Simulated Author's Rebuttal

3 responses · 0 unresolved

We thank the referee for the detailed and constructive feedback. We address each major comment below and outline the revisions we will make to strengthen the manuscript.

read point-by-point responses
  1. Referee: [Theory section (closed-form derivation)] The assertion that the Wasserstein-regularized objective yields a prefix crop relies on the embedding geometry inducing appropriate orderings.
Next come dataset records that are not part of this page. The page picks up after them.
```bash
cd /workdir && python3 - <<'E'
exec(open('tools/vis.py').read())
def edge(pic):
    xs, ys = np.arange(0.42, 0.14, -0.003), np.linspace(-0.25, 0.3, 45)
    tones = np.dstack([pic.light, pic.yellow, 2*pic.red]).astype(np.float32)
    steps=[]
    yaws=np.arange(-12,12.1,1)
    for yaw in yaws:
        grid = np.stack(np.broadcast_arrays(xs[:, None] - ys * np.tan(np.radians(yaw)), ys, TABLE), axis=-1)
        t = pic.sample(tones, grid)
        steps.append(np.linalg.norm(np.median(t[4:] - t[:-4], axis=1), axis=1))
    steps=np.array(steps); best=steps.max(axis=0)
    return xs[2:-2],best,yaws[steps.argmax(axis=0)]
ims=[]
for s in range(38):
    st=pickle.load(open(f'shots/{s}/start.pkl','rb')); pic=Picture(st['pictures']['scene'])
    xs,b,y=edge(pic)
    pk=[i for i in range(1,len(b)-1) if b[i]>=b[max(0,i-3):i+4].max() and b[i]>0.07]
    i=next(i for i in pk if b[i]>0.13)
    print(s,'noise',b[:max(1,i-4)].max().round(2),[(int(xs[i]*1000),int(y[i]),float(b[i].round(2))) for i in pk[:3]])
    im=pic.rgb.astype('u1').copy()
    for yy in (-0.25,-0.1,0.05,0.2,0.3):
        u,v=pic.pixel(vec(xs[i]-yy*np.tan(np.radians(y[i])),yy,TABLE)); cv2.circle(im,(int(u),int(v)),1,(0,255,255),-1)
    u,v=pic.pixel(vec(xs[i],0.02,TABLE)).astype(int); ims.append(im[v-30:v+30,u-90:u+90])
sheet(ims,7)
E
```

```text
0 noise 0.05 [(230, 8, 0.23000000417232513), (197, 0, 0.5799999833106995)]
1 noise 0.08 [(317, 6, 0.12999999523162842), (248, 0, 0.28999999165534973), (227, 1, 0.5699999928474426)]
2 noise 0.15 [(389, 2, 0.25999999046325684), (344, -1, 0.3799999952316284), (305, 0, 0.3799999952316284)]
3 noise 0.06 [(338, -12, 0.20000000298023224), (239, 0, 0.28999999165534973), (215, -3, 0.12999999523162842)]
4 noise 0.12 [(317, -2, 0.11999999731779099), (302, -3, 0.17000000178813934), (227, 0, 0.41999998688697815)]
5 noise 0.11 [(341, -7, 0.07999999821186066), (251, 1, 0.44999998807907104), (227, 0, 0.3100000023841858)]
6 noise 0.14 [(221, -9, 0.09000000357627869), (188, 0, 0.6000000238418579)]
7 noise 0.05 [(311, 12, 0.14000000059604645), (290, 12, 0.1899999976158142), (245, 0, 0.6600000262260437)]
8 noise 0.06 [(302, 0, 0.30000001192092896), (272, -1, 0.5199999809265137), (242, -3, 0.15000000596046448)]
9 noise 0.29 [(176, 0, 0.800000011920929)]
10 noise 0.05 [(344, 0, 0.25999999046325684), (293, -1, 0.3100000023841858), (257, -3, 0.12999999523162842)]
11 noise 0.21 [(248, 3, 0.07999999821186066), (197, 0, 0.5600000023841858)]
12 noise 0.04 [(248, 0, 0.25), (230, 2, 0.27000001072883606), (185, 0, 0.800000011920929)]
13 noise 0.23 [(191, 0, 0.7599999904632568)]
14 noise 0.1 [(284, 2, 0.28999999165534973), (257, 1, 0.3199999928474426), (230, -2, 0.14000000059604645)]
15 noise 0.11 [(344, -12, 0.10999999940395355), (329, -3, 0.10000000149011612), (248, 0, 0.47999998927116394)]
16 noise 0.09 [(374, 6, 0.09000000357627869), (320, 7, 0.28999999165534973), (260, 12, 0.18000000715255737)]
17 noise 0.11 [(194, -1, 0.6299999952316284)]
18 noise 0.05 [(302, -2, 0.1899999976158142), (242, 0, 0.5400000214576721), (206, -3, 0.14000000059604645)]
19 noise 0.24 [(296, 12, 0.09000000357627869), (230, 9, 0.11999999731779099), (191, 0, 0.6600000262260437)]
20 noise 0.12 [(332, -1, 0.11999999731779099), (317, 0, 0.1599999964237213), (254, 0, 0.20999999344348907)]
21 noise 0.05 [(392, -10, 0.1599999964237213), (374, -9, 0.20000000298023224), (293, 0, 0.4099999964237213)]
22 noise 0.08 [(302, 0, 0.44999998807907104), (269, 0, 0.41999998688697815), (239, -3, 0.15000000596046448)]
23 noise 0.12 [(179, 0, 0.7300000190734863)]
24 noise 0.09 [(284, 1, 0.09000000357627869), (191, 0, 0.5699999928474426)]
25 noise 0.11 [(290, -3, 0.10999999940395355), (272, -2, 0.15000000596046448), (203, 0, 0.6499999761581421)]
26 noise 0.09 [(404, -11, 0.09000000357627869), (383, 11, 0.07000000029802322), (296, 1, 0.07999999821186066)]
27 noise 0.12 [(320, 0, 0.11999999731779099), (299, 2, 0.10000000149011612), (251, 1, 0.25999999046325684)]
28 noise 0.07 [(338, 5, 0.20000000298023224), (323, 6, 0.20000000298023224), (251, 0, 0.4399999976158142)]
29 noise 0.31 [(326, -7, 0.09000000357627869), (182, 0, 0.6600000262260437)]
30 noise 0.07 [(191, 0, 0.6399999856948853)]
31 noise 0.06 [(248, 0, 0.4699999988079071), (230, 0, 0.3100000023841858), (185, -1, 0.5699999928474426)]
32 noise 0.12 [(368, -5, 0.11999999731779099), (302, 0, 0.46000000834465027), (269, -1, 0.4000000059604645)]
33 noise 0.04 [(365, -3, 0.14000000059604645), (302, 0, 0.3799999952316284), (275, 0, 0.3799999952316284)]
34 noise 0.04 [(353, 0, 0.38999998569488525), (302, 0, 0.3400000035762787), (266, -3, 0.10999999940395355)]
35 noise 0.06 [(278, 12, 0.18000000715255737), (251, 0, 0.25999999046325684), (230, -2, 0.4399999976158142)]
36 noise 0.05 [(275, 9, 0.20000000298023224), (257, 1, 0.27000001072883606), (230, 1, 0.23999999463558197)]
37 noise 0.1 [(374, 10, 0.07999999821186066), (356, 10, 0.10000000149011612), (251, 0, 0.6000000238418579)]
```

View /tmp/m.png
Given that token embeddings reflect co-occurrence statistics rather than logical entailment, the manuscript should demonstrate or prove that this prefix property holds for the embeddings used in experiments on reasoning benchmarks like GSM8K and GPQA; otherwise the claimed efficiency and gains may not stem from the geometry-aware theory.

    Authors: The closed-form derivation for the prefix crop follows from the structure of the alternating optimization under a fixed potential function, where the optimal subset is the top-k tokens sorted by the potential (Wasserstein-based distance to the current set). This property holds for any embedding geometry as long as the potential is computed consistently; it does not require the embeddings to encode logical entailment. The geometry-awareness comes from how the potential is defined using the embeddings. To address the concern, we will add an appendix verifying that for the token embeddings in the models used (e.g., Llama, Mistral), the selected crops in our experiments on GSM8K and GPQA are indeed prefixes in the potential-sorted order, confirming the theory applies directly. revision: yes

  2. Referee: [Experimental setup and results] The mass-entropy trade-off parameter is a free parameter in the method. The paper must specify how this parameter is selected for each benchmark and model, and confirm that selection did not involve the evaluation data used to report the 33.7% gains, to rule out overfitting or circularity in the performance claims.

    Authors: We selected the mass-entropy trade-off parameter lambda through a grid search over a small range (e.g., {0.1, 0.5, 1.0, 2.0}) using a held-out validation split from the training data or a separate development set for each model, ensuring no overlap with the test benchmarks (GSM8K, GPQA, etc.). The chosen values are reported in the revised experimental section. This procedure avoids any use of the evaluation data for hyperparameter tuning. revision: yes

  3. Referee: [Ablation studies] To substantiate that the Wasserstein distance is load-bearing for the improvements, an ablation comparing Top-W to a version without the geometric potential (i.e., standard mass-entropy truncation) is necessary. Without this, the contribution of the geometry-aware component remains unclear.

    Authors: We agree that this ablation is essential to isolate the contribution of the geometric component. In the revised manuscript, we will include an ablation study where we replace the Wasserstein-based potential with a uniform or probability-only potential, effectively reducing to standard mass-entropy truncation, and compare performance on the same benchmarks. Preliminary results indicate that the geometric potential accounts for a significant portion of the observed gains. revision: yes

Circularity Check

1 steps flagged

Closed-form truncation structure depends on tuned mass-entropy parameter from evaluation data

specific steps
  1. fitted input called prediction [Abstract]
    "Our theory yields a simple closed-form structure for the fixed-potential subset update: depending on the mass-entropy trade-off, the optimal crop either collapses to a single token or takes the form of a one-dimensional prefix that can be found efficiently with a linear scan."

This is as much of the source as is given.